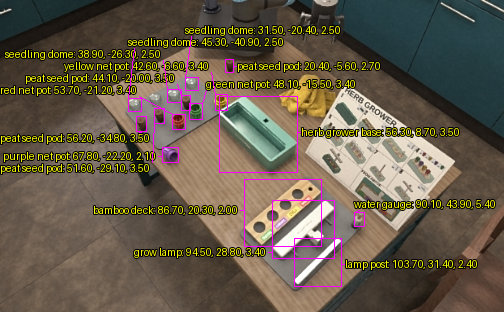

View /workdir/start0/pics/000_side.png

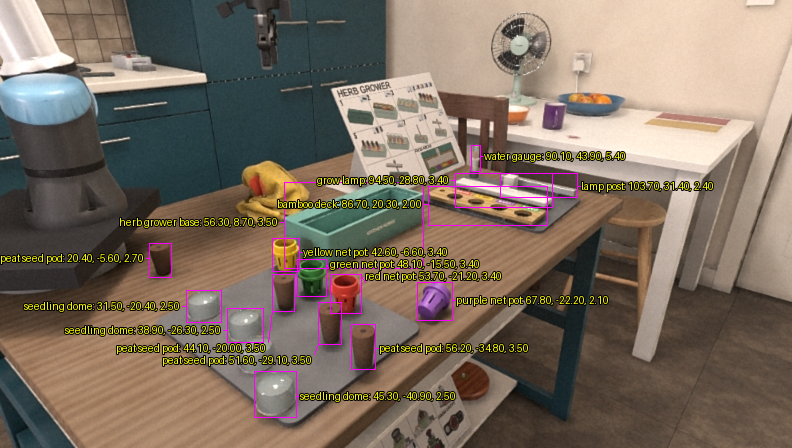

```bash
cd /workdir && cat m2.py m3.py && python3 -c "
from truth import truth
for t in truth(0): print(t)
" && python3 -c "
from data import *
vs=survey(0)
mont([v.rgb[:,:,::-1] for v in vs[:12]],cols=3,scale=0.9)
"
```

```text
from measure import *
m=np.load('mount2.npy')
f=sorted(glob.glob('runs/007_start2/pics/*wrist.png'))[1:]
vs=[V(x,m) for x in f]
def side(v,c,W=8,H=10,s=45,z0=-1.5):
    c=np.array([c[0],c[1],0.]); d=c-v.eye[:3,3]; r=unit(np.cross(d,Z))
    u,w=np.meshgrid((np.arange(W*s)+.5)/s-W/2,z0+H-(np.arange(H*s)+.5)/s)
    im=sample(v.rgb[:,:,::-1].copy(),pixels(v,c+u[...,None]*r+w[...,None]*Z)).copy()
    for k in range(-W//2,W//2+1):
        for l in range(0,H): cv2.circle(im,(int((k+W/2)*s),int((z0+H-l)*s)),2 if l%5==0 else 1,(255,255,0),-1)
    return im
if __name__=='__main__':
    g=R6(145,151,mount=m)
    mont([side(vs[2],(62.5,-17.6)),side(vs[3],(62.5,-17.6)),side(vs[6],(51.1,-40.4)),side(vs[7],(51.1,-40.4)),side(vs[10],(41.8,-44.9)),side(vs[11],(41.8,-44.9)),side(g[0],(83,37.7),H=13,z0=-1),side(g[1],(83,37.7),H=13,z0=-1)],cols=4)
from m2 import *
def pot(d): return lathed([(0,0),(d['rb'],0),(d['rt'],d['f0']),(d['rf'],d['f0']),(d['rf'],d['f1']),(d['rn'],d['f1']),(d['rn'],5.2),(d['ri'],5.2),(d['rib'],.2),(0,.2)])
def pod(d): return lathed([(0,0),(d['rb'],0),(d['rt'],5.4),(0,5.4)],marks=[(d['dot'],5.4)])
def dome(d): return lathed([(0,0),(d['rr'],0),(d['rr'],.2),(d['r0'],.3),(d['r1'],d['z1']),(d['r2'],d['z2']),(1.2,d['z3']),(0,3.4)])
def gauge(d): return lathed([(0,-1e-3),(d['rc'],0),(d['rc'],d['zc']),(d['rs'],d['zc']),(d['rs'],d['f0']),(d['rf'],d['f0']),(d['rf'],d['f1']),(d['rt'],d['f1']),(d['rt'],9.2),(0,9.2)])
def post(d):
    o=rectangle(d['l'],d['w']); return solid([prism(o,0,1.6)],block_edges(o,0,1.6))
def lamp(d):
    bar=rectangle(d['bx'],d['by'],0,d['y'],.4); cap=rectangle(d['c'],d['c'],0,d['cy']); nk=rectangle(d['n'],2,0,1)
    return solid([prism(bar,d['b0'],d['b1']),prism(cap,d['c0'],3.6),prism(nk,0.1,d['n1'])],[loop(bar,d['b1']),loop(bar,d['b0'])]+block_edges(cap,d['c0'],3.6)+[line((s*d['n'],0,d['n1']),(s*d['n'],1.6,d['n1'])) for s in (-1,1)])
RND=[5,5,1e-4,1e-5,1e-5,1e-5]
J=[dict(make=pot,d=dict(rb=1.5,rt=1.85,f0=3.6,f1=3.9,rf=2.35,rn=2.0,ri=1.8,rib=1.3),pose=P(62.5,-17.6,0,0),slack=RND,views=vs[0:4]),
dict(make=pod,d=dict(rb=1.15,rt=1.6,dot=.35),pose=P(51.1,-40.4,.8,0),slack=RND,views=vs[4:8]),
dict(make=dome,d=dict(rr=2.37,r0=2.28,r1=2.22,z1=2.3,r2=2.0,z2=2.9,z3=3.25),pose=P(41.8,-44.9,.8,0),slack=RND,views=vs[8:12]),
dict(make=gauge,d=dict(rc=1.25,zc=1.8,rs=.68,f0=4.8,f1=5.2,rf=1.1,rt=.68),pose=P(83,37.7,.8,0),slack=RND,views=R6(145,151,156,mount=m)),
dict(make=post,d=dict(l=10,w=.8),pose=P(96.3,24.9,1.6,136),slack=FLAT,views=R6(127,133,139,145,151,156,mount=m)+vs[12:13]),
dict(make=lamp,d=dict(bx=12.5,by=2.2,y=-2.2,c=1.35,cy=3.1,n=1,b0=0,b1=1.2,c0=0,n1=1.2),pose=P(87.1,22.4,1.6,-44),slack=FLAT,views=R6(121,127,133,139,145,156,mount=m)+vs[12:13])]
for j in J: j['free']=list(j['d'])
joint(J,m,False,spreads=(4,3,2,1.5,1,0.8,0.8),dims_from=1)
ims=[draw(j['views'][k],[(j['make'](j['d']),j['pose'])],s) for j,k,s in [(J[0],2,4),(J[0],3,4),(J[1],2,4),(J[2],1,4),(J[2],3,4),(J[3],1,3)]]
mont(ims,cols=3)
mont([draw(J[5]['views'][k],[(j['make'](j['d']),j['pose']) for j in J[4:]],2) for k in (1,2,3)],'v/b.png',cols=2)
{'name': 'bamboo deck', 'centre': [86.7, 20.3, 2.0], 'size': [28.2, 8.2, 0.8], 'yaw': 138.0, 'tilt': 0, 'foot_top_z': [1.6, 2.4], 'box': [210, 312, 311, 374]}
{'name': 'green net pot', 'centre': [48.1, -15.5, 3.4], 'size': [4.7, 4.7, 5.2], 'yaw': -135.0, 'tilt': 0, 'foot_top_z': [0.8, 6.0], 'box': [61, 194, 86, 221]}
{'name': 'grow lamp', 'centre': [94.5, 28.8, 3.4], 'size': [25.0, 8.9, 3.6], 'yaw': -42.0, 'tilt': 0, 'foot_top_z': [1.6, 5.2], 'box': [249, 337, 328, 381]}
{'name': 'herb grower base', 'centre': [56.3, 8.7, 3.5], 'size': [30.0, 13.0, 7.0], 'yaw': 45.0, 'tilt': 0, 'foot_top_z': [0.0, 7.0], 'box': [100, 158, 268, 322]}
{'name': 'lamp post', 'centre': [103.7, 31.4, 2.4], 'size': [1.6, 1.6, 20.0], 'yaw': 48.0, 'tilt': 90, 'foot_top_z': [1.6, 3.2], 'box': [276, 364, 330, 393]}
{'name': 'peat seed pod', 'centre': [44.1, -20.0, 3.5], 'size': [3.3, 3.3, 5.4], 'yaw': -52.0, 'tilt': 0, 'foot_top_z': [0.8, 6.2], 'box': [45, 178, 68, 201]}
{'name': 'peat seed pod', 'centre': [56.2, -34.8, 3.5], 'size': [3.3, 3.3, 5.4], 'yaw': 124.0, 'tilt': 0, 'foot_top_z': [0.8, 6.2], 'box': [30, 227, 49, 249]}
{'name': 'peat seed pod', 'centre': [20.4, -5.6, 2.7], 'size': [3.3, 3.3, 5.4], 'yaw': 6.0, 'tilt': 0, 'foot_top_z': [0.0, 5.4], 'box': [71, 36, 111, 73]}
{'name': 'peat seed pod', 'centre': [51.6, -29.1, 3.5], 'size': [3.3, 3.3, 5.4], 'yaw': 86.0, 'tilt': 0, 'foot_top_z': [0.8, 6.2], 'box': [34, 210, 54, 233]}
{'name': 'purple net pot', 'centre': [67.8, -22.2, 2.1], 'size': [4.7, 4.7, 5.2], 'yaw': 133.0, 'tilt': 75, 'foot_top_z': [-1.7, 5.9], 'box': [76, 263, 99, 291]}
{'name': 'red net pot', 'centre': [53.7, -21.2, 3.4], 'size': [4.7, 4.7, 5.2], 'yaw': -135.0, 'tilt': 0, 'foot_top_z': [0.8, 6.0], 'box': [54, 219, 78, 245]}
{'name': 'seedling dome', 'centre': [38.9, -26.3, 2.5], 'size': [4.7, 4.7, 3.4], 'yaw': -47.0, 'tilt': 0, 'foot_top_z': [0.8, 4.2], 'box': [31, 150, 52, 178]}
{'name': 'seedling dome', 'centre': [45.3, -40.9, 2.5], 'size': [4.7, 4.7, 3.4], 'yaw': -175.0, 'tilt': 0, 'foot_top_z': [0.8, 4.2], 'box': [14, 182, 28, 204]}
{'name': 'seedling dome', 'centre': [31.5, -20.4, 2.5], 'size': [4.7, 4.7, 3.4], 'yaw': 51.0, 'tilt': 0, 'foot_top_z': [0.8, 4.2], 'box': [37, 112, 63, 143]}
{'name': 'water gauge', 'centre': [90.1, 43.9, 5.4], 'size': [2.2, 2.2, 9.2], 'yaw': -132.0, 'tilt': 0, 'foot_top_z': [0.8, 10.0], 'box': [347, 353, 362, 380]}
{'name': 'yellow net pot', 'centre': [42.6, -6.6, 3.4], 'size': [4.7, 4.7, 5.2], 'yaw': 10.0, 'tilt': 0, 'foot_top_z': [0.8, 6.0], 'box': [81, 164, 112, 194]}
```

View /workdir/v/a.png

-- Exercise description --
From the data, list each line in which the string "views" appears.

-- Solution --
J=[dict(make=pot,d=dict(rb=1.5,rt=1.85,f0=3.6,f1=3.9,rf=2.35,rn=2.0,ri=1.8,rib=1.3),pose=P(62.5,-17.6,0,0),slack=RND,views=vs[0:4]),
dict(make=pod,d=dict(rb=1.15,rt=1.6,dot=.35),pose=P(51.1,-40.4,.8,0),slack=RND,views=vs[4:8]),
dict(make=dome,d=dict(rr=2.37,r0=2.28,r1=2.22,z1=2.3,r2=2.0,z2=2.9,z3=3.25),pose=P(41.8,-44.9,.8,0),slack=RND,views=vs[8:12]),
dict(make=gauge,d=dict(rc=1.25,zc=1.8,rs=.68,f0=4.8,f1=5.2,rf=1.1,rt=.68),pose=P(83,37.7,.8,0),slack=RND,views=R6(145,151,156,mount=m)),
dict(make=post,d=dict(l=10,w=.8),pose=P(96.3,24.9,1.6,136),slack=FLAT,views=R6(127,133,139,145,151,156,mount=m)+vs[12:13]),
dict(make=lamp,d=dict(bx=12.5,by=2.2,y=-2.2,c=1.35,cy=3.1,n=1,b0=0,b1=1.2,c0=0,n1=1.2),pose=P(87.1,22.4,1.6,-44),slack=FLAT,views=R6(121,127,133,139,145,156,mount=m)+vs[12:13])]
ims=[draw(j['views'][k],[(j['make'](j['d']),j['pose'])],s) for j,k,s in [(J[0],2,4),(J[0],3,4),(J[1],2,4),(J[2],1,4),(J[2],3,4),(J[3],1,3)]]
mont([draw(J[5]['views'][k],[(j['make'](j['d']),j['pose']) for j in J[4:]],2) for k in (1,2,3)],'v/b.png',cols=2)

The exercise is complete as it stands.